Despite the title, this appealing novel is not so much the story of Anne and Will’s courtship and marriage as it is of Anne’s coming of age, though the budding playwright is never very far offstage and the love story does assume prominence in the latter part of the book. Growing up as a yeoman farmer’s daughter, Anne, the narrator, is an ordinary girl but by no means a dull one. She must cope with her difficult stepmother and half-sister, the temptations posed by men, the deaths of loved ones, worries over friends who choose to practice Catholicism, and her increasing fear of spinsterhood, and she does so with resourcefulness and good humor. All of this plays out against the vividly rendered backdrop of life in Elizabethan England: the once-in-a-lifetime excitement of a royal progress, the annual May Day and Yuletide feasts, the periodic visitations of plague and sweating sickness, the daily business of running a farm.

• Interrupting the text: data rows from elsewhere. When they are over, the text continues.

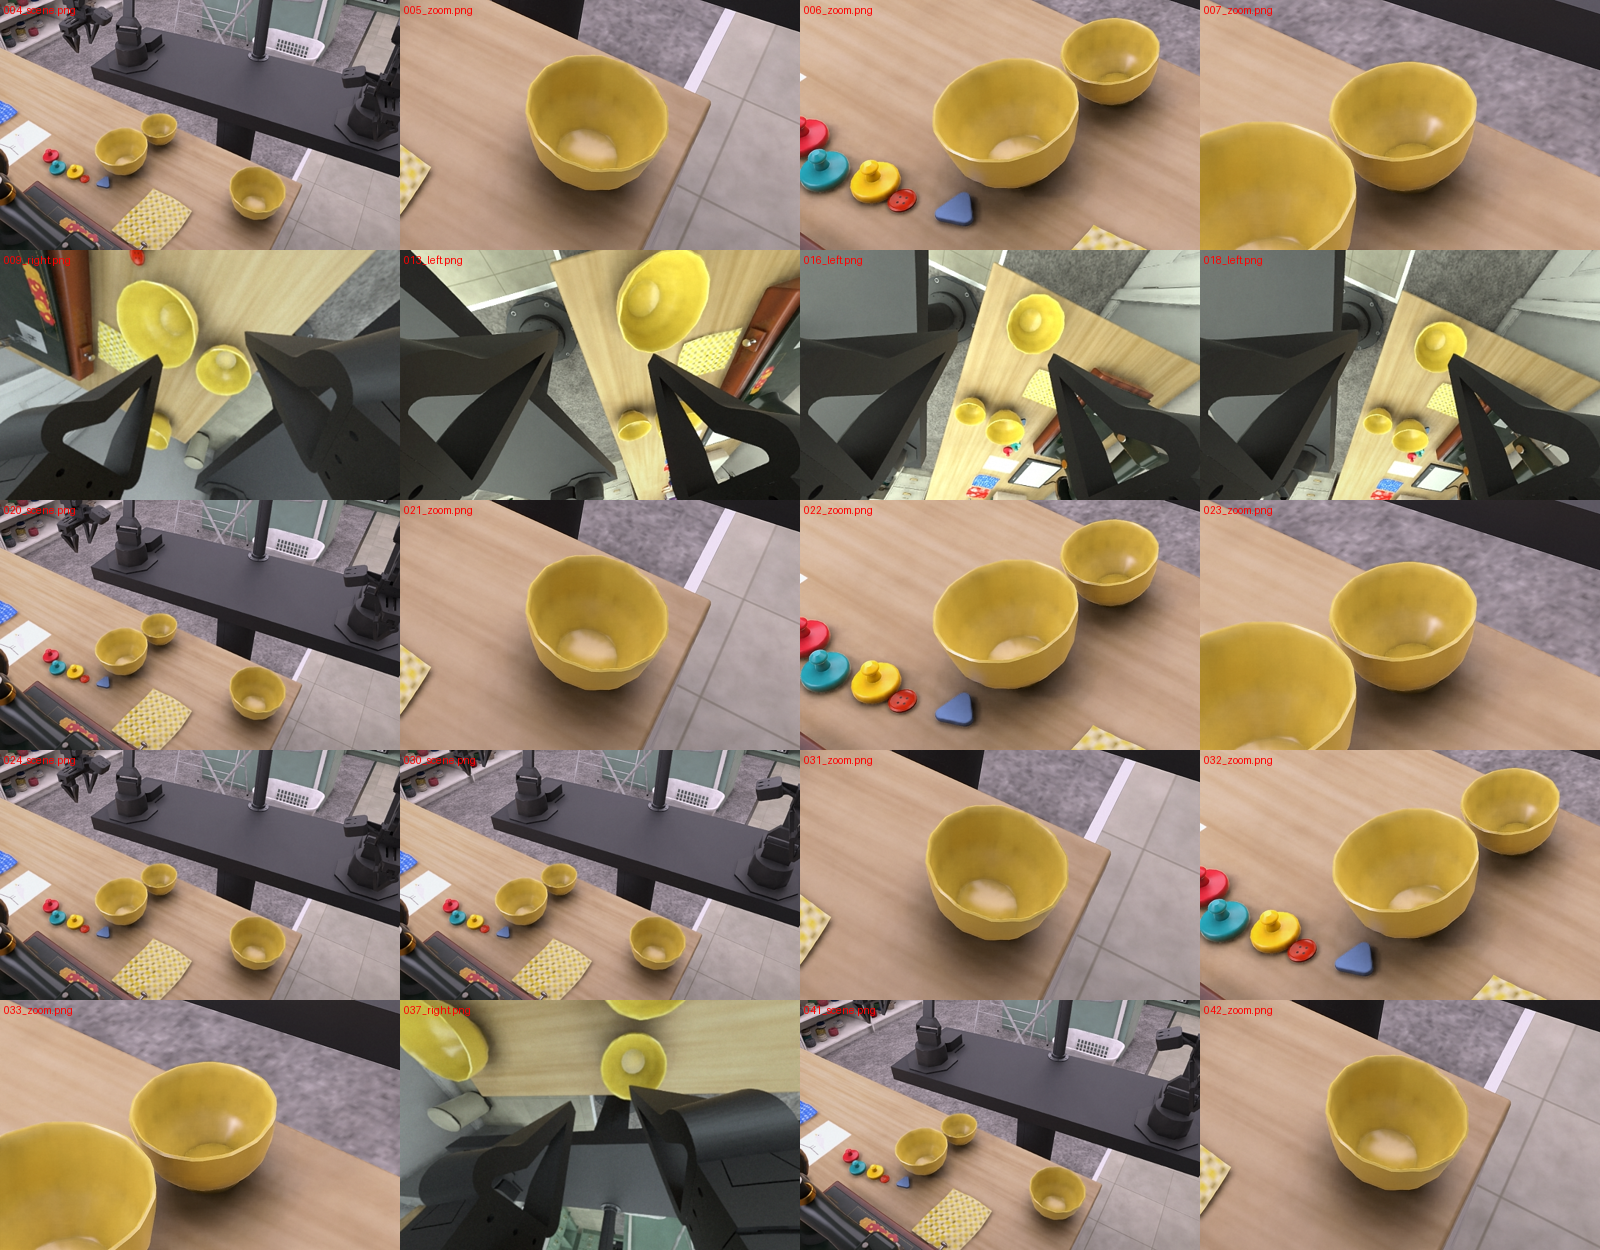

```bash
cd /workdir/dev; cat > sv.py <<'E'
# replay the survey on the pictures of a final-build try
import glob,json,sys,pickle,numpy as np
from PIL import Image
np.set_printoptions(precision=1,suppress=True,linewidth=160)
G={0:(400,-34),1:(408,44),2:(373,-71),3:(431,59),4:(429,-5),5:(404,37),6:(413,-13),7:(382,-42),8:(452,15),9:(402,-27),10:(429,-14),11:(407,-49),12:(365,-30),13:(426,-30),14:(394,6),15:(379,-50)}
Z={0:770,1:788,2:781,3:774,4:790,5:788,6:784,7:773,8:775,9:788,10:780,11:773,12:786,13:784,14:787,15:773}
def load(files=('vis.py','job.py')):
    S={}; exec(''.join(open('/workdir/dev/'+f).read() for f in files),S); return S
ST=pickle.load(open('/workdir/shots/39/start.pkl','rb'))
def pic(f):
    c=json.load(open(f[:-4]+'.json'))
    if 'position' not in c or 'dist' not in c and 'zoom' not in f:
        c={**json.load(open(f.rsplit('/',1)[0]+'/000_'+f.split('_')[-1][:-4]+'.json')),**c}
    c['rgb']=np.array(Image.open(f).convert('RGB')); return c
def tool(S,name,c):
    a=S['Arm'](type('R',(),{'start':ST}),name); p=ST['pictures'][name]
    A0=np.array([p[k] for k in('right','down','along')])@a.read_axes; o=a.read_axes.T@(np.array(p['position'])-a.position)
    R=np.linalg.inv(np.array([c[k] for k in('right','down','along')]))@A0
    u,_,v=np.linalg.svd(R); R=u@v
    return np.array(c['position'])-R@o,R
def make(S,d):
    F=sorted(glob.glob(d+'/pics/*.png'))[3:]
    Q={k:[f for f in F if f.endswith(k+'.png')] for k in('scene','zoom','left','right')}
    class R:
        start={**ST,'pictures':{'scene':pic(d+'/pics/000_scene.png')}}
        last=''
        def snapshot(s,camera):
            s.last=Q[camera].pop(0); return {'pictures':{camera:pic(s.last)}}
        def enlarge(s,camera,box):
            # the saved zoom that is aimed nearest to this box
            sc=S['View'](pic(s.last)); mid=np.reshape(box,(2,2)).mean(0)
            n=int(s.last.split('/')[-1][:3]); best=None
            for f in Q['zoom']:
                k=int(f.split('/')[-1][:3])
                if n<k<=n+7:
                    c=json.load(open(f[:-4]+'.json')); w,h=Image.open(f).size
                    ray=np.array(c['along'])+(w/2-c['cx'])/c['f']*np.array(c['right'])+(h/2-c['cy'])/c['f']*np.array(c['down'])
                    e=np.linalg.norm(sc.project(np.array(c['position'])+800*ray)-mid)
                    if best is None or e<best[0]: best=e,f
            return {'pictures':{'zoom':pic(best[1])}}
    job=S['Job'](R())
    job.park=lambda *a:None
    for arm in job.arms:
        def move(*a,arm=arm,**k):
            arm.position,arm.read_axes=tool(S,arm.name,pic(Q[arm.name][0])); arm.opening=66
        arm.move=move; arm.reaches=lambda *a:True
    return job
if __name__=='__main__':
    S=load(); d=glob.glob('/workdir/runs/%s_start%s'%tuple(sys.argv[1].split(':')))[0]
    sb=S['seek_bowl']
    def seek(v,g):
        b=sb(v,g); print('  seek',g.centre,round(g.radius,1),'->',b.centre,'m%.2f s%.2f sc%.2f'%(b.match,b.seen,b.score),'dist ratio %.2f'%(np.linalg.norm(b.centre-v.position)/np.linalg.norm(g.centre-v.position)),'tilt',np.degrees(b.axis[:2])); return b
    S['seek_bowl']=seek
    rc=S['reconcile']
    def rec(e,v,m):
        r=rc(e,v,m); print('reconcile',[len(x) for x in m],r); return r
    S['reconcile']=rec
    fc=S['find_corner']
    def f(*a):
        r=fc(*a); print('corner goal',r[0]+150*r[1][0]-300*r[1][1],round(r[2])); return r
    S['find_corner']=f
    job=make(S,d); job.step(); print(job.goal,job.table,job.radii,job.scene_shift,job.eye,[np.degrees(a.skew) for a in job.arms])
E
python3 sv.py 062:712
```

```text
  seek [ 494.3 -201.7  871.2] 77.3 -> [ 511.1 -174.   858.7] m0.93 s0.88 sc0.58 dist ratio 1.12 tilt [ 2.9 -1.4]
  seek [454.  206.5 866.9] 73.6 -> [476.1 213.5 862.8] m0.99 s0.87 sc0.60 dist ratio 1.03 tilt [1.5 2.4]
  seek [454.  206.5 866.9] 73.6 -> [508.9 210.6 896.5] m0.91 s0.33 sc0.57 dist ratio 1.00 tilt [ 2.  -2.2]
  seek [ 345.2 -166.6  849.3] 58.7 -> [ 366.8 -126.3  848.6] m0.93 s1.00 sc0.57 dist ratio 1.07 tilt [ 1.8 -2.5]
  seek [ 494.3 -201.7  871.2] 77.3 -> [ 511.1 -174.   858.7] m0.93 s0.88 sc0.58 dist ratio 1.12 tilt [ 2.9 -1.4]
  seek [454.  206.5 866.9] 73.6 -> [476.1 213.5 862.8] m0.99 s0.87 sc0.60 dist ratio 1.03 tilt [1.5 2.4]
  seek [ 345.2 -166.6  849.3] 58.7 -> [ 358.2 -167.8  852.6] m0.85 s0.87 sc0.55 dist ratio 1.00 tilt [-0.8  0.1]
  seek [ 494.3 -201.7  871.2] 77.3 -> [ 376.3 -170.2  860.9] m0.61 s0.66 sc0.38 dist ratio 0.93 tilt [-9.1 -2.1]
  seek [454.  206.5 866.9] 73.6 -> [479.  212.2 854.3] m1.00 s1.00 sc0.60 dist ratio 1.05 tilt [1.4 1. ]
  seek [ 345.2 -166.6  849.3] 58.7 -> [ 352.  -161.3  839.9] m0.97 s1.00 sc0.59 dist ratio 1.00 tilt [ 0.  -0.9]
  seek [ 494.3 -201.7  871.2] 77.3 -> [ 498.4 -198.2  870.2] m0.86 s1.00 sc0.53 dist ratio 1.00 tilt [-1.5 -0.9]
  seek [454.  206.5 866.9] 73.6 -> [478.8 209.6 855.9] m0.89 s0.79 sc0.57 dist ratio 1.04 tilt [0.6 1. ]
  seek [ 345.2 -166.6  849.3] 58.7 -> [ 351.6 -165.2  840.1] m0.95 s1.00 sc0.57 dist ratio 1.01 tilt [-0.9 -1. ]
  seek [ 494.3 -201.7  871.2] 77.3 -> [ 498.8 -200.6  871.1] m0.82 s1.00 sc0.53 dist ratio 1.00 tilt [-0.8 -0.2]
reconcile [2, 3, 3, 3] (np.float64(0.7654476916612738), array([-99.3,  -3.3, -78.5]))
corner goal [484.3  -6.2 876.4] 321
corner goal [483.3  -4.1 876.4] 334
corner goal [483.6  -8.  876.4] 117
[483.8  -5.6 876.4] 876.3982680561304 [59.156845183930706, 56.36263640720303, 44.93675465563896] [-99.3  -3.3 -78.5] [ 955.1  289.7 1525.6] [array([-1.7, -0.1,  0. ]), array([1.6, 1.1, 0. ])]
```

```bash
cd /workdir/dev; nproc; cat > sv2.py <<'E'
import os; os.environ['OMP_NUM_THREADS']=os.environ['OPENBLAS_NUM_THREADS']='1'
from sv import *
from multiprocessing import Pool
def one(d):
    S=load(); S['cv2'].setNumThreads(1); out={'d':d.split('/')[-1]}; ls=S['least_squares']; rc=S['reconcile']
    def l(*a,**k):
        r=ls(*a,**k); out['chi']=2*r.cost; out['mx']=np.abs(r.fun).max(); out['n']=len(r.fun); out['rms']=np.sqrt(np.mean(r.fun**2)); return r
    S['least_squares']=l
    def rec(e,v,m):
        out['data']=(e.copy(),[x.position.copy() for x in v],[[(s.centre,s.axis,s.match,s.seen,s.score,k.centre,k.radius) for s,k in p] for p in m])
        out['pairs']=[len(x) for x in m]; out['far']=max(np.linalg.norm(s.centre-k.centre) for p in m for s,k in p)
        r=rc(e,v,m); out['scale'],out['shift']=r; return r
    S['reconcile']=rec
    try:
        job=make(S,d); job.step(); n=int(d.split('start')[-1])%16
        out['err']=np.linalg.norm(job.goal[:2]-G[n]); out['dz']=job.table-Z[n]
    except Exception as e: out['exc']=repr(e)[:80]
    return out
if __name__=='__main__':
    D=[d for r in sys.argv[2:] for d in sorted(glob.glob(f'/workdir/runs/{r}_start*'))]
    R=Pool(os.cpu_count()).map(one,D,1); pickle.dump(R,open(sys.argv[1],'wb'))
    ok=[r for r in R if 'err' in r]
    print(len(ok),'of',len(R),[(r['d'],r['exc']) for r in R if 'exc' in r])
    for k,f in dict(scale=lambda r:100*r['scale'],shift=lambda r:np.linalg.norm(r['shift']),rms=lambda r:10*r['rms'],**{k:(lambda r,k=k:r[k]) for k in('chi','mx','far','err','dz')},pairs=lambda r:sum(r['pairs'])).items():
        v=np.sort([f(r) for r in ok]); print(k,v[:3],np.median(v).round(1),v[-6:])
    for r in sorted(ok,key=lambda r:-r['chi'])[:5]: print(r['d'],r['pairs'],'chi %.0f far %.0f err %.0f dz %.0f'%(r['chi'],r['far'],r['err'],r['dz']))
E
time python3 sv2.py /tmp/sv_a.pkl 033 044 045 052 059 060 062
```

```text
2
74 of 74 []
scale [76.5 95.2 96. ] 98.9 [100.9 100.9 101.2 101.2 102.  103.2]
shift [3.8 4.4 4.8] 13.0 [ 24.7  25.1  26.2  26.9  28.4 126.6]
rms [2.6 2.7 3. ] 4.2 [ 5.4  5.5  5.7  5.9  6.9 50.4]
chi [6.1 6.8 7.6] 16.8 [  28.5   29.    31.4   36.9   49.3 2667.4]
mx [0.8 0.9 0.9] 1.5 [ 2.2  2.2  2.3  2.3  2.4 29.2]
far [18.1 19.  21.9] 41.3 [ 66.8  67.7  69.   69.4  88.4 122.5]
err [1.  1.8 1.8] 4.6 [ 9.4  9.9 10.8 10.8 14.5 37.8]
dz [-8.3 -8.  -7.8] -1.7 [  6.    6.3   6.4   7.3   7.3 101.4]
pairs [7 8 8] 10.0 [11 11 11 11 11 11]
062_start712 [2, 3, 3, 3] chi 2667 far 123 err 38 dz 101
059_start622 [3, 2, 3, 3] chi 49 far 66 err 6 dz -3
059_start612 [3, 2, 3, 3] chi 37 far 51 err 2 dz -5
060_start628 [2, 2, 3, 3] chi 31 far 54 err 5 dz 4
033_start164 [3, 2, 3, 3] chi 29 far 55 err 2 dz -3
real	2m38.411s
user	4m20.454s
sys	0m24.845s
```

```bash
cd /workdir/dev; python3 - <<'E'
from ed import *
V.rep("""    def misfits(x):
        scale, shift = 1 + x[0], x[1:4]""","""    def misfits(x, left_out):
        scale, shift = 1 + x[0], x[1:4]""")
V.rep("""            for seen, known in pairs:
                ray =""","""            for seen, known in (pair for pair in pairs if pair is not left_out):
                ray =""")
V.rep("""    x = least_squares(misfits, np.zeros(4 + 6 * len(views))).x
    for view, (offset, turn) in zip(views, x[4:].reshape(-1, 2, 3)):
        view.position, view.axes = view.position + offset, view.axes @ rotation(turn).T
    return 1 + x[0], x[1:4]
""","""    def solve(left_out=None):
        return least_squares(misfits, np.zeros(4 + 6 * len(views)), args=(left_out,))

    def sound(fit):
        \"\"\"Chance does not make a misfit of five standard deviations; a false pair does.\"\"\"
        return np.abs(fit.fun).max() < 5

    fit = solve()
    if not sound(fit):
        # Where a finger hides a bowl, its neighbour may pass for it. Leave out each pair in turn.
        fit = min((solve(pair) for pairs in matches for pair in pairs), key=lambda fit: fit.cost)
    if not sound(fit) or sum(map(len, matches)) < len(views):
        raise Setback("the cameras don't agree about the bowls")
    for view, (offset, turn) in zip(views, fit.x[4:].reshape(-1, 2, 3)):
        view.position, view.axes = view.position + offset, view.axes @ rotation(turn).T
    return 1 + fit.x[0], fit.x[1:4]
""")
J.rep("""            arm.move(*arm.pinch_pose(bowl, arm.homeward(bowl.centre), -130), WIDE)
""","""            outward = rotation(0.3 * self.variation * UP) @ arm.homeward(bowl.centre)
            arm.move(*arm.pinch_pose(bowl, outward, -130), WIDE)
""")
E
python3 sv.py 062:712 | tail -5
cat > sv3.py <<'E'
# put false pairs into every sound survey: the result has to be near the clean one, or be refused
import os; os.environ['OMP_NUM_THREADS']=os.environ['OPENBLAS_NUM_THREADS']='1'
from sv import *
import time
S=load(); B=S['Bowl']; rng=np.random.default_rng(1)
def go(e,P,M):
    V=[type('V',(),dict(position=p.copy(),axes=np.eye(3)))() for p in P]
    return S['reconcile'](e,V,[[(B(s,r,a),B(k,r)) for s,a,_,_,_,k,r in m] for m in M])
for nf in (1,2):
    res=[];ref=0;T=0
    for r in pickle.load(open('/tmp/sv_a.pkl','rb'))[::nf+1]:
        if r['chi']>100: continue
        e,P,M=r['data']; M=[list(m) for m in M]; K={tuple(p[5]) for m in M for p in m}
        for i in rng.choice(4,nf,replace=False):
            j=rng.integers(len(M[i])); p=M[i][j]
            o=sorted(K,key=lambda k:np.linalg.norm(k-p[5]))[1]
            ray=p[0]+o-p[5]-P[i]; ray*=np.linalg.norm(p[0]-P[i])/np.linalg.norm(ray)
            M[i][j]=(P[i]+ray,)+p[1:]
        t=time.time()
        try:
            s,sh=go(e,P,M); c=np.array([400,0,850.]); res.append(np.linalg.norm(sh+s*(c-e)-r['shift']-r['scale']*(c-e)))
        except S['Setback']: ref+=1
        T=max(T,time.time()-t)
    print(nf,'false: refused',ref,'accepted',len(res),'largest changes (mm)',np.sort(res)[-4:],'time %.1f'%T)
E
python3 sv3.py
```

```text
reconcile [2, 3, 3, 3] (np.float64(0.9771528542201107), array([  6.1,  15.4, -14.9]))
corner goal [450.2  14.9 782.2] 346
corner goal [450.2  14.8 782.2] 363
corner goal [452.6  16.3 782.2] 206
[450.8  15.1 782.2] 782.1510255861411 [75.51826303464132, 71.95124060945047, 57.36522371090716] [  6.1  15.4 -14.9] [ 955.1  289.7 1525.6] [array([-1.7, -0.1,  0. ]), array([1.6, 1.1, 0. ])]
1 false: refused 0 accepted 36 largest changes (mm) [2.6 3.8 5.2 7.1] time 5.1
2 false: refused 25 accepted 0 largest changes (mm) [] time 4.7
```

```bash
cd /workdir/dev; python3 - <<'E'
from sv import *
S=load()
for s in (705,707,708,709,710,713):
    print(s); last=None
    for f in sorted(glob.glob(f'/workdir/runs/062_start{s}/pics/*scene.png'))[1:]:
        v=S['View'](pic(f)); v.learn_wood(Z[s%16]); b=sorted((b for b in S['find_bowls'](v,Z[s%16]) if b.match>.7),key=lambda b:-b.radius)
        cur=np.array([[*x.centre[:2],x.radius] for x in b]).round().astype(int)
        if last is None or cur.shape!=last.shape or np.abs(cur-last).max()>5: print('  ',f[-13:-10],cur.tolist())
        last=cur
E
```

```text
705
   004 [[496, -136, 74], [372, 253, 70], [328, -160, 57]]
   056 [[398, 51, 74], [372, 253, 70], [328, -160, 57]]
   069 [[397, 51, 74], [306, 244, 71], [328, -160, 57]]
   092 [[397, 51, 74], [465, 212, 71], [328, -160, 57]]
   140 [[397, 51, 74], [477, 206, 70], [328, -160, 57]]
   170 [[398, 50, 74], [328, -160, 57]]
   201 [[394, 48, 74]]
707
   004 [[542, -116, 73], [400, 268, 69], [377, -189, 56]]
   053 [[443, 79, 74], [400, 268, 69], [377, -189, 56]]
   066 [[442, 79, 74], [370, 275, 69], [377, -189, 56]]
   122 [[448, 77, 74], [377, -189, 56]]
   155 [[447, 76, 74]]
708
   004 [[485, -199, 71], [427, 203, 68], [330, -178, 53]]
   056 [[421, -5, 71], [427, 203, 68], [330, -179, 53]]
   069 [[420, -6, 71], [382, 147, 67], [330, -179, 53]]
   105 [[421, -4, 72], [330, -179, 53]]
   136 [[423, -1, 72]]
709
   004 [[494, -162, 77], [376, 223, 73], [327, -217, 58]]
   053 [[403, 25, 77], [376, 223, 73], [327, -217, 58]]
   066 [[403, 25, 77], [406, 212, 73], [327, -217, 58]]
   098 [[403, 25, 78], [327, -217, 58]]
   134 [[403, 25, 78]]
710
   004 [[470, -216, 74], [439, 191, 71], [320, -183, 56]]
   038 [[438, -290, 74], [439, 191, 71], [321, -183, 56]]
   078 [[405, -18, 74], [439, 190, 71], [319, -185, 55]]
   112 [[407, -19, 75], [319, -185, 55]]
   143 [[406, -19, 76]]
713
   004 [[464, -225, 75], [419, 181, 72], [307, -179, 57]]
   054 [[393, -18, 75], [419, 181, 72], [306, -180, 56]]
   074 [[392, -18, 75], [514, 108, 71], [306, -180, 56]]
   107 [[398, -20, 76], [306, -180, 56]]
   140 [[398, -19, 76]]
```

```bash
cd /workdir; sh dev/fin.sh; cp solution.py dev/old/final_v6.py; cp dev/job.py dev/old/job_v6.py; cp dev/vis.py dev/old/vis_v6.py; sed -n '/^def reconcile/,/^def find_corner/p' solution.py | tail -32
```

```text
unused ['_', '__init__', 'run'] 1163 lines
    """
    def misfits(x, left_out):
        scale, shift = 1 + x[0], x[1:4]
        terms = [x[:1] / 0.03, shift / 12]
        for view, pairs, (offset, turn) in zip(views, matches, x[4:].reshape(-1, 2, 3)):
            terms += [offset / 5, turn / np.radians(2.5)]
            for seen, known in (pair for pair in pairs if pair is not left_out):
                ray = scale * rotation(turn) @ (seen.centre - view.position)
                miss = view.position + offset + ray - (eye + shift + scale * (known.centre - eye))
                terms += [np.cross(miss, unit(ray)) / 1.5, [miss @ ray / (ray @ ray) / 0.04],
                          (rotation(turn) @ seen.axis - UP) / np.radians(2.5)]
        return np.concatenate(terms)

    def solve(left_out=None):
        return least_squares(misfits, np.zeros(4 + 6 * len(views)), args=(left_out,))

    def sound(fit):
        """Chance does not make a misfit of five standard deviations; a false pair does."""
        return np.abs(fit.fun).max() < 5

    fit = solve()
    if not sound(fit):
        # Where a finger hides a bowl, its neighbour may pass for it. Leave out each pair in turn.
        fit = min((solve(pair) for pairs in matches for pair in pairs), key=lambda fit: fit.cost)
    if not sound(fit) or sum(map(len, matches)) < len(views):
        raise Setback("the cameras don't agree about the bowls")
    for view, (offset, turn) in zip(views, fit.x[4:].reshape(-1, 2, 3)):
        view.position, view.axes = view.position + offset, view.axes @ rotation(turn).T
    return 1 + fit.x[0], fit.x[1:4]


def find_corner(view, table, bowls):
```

These elements make this an engrossing story, one that should appeal to adults as well as to the teens for whom it is intended. Ages 12 and up.

5 comments:

Anonymous said...

Thanks, Susan, for the review of "Mary." I have been dying to read it. The last novel I read about her was Irving Stone's "Love Is Eternal," which I liked better than Gore Vidal's "Lincoln." Not that Gore Vida's book was bad or anything; it was brilliant, but not really from a woman's point of view.

Susan Higginbotham said...

Mary was my favorite of the three. Barbara Hambley's The Emancipator's Wife also deals with the sanitarium episode. It's good, as I recall, but I prefer Mary on the whole.

Carla said...

My copy of the HNR hasn't turned up yet - I was wondering whether publication had been delayed.........

Susan Higginbotham said...

Mine came on Friday (along with Solander).

Sherhazade said...

Thanks. I've got to put Mary on my list.